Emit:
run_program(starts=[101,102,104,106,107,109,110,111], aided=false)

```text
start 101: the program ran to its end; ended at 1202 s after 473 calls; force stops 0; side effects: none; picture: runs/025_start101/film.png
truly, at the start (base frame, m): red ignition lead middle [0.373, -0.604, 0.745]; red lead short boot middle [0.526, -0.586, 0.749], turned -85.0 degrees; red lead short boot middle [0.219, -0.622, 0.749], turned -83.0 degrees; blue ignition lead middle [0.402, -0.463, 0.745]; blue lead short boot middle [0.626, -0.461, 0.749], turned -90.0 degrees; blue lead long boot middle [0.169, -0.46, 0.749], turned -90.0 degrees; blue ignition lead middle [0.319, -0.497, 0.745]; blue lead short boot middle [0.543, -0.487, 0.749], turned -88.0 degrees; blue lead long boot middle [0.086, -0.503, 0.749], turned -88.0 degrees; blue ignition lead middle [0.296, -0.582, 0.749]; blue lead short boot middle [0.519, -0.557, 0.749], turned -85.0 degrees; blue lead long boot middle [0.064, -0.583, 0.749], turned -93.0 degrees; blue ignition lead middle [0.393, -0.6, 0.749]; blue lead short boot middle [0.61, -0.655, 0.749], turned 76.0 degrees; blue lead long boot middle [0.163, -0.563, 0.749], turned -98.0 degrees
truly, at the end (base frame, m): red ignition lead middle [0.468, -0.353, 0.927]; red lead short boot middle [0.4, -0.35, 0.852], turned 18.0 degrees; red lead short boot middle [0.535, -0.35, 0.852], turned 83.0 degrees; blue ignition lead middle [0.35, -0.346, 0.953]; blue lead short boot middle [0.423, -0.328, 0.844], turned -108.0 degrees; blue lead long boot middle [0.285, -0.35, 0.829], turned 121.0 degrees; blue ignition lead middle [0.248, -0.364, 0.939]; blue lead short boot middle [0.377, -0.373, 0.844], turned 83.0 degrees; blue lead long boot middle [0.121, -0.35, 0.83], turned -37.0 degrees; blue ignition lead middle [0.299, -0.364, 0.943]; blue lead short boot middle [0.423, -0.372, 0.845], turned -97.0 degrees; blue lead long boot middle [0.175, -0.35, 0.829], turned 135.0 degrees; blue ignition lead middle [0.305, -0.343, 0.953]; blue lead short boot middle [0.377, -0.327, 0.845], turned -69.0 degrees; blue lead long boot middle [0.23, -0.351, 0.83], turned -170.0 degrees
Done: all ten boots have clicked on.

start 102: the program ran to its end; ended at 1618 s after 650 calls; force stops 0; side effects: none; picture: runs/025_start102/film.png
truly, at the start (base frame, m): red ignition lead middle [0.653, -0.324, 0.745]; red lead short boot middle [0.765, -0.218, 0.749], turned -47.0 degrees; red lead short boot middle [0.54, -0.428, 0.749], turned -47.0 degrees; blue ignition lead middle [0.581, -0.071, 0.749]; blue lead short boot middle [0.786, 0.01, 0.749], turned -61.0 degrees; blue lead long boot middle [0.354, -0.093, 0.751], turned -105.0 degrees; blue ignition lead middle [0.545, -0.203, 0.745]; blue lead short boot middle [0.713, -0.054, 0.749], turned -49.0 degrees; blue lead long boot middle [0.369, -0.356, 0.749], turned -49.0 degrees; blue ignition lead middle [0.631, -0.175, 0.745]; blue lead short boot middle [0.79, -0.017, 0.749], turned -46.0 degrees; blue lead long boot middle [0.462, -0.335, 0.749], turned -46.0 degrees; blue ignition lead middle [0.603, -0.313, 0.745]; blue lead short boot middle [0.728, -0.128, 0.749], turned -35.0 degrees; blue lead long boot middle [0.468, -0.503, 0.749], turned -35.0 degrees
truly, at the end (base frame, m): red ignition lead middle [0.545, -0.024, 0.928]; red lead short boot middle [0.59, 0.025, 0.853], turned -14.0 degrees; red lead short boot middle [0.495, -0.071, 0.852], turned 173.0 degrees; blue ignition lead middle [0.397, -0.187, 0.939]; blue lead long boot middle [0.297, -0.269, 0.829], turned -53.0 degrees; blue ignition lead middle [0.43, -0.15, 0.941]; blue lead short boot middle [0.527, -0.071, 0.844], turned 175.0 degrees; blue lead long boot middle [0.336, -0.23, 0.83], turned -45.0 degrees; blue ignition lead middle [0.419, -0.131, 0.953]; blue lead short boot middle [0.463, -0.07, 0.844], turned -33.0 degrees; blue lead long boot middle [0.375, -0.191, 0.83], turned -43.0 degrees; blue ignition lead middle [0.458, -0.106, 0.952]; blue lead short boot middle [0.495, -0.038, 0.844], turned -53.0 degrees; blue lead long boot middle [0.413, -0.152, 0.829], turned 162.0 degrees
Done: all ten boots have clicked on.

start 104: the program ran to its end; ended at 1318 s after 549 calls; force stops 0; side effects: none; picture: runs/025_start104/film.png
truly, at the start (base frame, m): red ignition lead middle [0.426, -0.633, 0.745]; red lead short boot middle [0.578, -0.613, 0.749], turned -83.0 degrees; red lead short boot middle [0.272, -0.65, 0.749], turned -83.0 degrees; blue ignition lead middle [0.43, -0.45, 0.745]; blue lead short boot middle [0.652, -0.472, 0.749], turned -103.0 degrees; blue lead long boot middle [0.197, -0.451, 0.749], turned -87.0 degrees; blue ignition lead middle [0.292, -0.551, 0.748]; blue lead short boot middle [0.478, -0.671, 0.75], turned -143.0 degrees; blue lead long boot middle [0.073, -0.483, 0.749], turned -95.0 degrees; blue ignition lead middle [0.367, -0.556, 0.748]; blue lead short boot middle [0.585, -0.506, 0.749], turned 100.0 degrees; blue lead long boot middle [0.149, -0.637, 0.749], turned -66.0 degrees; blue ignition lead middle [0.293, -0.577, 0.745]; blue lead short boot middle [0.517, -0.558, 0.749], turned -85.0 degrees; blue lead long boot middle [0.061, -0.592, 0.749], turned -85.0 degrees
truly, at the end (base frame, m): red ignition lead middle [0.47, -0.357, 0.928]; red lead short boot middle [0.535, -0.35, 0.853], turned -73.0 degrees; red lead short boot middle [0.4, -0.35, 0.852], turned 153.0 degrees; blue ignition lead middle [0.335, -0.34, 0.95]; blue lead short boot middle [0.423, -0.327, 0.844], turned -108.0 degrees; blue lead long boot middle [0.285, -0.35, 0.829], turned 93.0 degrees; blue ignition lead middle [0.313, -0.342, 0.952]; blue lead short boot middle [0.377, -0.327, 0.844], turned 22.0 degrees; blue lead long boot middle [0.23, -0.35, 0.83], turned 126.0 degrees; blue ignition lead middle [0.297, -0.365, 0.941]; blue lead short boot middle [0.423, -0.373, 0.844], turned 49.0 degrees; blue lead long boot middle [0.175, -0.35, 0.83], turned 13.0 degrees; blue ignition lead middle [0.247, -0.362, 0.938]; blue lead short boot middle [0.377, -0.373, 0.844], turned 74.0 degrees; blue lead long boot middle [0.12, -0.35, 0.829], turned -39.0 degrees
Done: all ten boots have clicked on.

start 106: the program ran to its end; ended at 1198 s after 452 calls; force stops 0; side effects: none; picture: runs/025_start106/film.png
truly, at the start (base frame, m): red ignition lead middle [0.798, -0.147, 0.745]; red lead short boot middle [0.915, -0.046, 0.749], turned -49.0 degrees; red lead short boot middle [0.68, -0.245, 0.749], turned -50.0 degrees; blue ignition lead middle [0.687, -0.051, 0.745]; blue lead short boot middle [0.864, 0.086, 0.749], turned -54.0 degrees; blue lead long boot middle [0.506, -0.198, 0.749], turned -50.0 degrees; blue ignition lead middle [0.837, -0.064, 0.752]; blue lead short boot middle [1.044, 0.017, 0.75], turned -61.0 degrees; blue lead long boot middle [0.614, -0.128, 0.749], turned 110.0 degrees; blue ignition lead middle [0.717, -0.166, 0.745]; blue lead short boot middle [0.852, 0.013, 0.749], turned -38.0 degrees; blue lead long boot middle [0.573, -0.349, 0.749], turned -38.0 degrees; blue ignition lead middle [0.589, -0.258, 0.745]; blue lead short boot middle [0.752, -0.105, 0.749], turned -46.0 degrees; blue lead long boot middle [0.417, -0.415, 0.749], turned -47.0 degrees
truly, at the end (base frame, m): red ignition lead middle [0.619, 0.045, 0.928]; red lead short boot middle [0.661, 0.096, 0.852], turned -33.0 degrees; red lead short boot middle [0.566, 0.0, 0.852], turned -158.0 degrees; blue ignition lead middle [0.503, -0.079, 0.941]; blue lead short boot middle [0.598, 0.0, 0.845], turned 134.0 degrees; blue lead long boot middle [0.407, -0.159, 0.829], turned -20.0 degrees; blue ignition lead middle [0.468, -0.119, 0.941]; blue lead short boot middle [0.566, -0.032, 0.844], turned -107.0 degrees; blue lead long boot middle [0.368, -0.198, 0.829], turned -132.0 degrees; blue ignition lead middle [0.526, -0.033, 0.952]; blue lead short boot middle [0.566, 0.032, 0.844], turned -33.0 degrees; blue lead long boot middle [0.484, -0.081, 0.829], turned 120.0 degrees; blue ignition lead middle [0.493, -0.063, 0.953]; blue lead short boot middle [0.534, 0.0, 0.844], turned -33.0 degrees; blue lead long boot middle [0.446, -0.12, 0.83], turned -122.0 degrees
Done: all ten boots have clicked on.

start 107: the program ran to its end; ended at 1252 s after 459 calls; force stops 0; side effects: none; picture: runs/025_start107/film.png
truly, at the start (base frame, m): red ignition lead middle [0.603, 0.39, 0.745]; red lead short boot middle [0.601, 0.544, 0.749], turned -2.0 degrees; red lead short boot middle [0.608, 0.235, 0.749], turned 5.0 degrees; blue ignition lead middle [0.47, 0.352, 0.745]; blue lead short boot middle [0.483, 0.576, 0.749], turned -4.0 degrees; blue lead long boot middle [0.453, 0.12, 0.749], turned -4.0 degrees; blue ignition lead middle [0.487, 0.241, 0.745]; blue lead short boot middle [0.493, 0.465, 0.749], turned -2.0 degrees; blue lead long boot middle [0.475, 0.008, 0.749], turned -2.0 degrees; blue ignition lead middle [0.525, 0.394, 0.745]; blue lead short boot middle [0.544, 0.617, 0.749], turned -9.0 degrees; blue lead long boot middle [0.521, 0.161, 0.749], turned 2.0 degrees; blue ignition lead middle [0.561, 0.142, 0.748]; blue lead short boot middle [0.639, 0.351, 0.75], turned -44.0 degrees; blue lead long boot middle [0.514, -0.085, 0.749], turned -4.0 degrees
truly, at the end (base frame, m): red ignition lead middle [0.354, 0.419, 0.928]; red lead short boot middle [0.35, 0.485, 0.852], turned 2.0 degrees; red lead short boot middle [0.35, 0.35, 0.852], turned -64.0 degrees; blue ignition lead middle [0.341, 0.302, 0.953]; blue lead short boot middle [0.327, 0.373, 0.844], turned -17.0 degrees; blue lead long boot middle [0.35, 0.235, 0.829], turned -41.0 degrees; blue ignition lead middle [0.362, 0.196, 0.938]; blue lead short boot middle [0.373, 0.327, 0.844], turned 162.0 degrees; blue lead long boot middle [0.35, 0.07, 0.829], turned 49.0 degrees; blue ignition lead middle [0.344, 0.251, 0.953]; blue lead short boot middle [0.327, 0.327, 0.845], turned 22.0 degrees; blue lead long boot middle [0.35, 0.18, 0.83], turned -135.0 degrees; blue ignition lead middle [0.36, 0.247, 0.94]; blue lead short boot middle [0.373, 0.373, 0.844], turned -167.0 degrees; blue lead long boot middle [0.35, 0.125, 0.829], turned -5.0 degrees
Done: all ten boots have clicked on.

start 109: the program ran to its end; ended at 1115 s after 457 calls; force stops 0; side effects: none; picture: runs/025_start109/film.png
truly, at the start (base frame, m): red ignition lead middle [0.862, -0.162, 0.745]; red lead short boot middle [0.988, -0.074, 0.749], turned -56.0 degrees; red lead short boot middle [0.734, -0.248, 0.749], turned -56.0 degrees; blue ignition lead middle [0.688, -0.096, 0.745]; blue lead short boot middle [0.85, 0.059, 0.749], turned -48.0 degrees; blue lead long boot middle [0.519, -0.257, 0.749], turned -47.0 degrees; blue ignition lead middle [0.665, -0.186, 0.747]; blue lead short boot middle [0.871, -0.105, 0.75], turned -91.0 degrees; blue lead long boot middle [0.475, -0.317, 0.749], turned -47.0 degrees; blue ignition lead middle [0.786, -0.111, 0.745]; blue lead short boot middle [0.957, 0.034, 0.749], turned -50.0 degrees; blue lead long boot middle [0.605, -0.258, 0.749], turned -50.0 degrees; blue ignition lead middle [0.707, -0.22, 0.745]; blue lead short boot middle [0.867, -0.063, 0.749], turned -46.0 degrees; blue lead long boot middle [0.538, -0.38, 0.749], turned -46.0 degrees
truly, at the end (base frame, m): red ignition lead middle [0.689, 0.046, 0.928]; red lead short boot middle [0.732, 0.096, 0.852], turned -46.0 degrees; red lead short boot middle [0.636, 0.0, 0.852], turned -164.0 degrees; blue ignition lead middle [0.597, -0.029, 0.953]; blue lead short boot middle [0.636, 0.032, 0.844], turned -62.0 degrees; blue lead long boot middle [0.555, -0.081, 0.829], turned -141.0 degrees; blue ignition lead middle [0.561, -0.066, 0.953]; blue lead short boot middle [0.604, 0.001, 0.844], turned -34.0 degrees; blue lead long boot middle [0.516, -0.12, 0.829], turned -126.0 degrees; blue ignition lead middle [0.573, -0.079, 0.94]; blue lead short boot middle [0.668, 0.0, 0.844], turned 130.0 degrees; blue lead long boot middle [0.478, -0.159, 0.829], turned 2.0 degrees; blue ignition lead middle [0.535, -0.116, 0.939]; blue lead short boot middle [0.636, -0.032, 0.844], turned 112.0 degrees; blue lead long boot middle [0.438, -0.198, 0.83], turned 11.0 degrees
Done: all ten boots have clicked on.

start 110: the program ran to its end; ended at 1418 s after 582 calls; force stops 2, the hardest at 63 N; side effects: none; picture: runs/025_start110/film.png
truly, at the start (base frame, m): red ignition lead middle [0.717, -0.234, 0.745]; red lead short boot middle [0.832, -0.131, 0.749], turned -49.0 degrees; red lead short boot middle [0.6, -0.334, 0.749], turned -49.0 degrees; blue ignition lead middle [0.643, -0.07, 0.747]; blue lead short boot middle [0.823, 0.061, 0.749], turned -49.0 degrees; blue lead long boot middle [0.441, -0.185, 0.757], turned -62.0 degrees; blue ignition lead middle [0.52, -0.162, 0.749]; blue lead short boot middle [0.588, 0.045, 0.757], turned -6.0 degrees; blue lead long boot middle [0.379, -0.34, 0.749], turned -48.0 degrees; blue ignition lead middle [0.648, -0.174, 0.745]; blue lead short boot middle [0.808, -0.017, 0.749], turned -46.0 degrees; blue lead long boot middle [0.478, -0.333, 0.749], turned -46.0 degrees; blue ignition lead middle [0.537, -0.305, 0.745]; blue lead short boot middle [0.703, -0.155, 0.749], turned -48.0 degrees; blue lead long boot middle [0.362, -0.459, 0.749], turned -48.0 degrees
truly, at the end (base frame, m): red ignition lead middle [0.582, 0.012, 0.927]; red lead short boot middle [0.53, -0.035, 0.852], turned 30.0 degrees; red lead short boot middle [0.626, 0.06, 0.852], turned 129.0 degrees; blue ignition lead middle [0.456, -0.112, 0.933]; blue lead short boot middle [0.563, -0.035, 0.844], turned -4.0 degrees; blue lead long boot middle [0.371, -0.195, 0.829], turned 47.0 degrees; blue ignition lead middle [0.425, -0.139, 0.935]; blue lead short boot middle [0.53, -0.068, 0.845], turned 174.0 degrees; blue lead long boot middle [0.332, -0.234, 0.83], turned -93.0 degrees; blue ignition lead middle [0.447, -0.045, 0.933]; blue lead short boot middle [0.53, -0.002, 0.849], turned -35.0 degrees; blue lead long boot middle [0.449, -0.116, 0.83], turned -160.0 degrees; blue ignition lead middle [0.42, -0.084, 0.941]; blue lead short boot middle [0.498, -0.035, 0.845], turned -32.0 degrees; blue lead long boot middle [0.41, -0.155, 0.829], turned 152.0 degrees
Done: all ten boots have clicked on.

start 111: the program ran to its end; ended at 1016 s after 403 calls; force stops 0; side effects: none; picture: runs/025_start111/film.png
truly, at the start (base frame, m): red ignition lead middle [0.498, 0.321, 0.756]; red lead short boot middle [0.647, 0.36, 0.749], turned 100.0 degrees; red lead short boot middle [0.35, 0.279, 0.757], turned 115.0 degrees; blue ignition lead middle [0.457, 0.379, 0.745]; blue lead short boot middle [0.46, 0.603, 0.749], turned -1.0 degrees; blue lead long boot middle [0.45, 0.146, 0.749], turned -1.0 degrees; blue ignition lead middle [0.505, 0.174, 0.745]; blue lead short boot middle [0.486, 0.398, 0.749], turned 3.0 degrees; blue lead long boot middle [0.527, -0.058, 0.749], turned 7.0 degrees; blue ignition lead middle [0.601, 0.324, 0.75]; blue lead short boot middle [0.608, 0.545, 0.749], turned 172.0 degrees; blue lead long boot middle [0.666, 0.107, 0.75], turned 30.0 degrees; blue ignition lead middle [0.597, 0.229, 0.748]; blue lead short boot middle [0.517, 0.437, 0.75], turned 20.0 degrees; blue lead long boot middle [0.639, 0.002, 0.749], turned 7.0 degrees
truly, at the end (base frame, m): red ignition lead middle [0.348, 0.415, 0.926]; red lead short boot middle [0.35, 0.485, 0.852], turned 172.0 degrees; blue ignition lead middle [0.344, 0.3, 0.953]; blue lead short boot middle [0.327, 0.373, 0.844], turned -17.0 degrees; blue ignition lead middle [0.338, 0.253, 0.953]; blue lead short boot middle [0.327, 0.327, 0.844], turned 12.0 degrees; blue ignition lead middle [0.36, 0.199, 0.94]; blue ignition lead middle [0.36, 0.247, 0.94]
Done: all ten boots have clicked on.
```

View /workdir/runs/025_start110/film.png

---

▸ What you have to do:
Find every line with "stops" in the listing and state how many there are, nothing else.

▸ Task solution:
8